Pengalaman itu membuatnya kembali teringat pesan sang ayah mengenai pantangan memasuki kandang nomor empat saat magrib.
Peternakan Akhirnya Tidak Lagi Digunakan
Rangkaian kejadian tersebut akhirnya berhenti setelah ayam-ayam di peternakan dipanen dan lahan tersebut tidak lagi digunakan sebagai peternakan aktif.
Baca Juga: Sungai Kapuas Mendadak Punya “Pantai” Saat Kemarau, Hamparan Pasir Timbul Jadi Tempat Rekreasi Warga
Pihak keluarga juga menggelar pengajian di lokasi tersebut sebagai bentuk ikhtiar untuk memohon perlindungan dan ketenangan.

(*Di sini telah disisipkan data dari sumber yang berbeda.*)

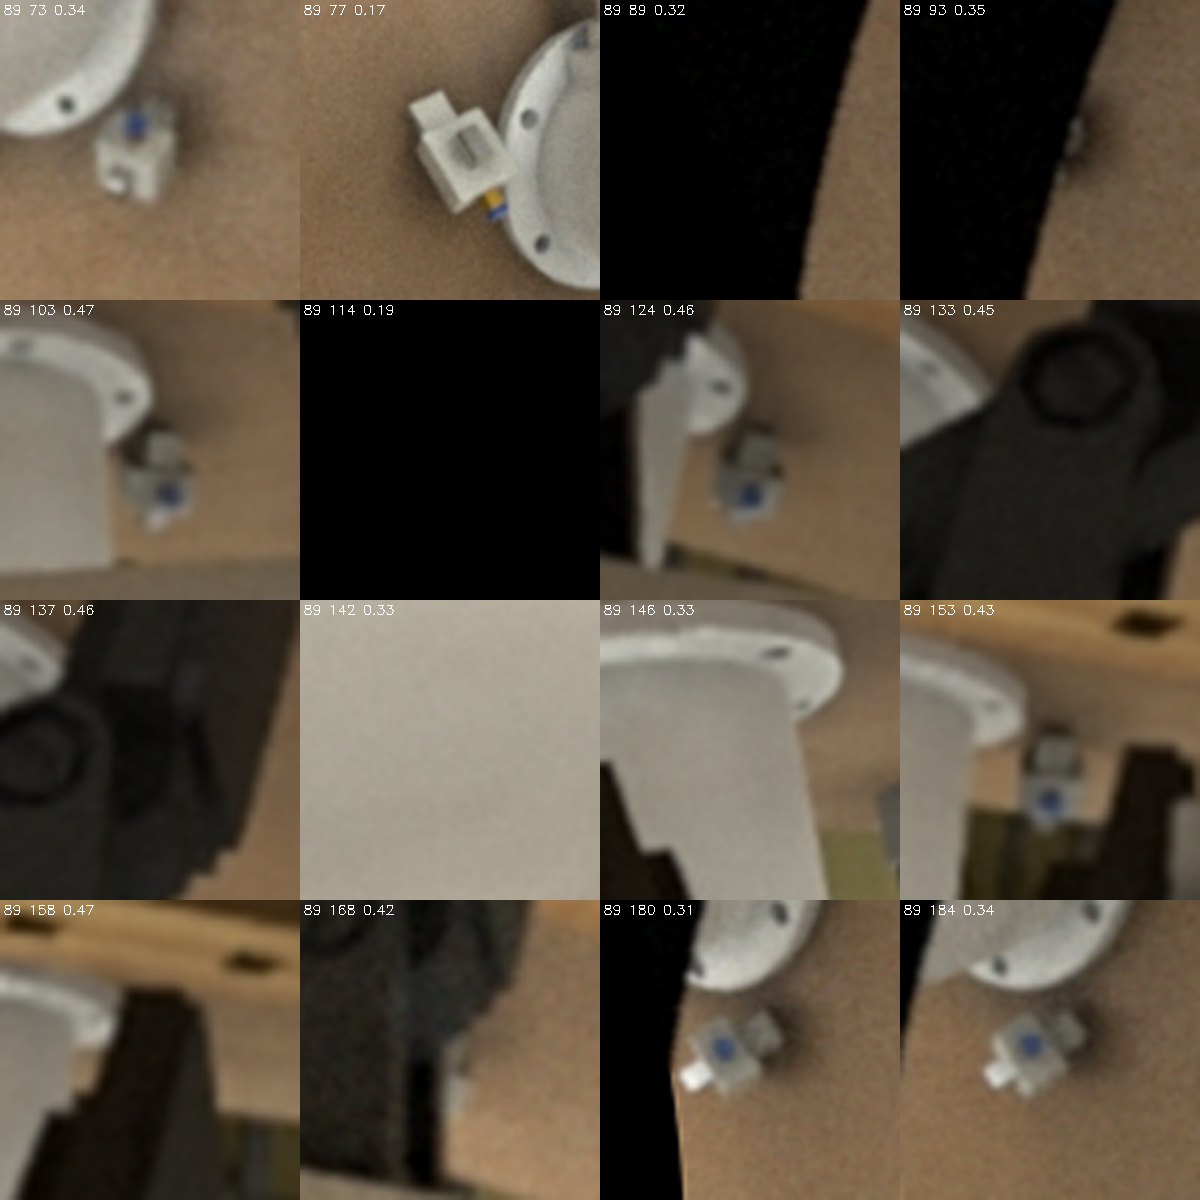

Menurut Bang Seno, sang ayah bahkan sempat mengatakan bahwa pengajian dilakukan setelah dirinya dianggap telah "menantang" sesuatu yang ada di lokasi tersebut.
Kisah ini kemudian menjadi salah satu pengalaman mistis yang masih diingat Bang Seno hingga sekarang.
Meski cerita tersebut disampaikan berdasarkan pengalaman pribadi dalam sebuah podcast, kejadian mengenai sosok tanpa kepala, pocong, hingga pantangan kandang nomor empat tentu menjadi bagian dari kisah horor yang menarik perhatian pendengar.
Bagi sebagian orang, pengalaman seperti ini dapat menjadi pengingat untuk tetap menghormati aturan dan kebiasaan yang berlaku di suatu tempat.
Namun, dari sisi lain, berbagai kejadian tersebut tetap merupakan pengalaman pribadi yang tidak dapat dibuktikan secara ilmiah.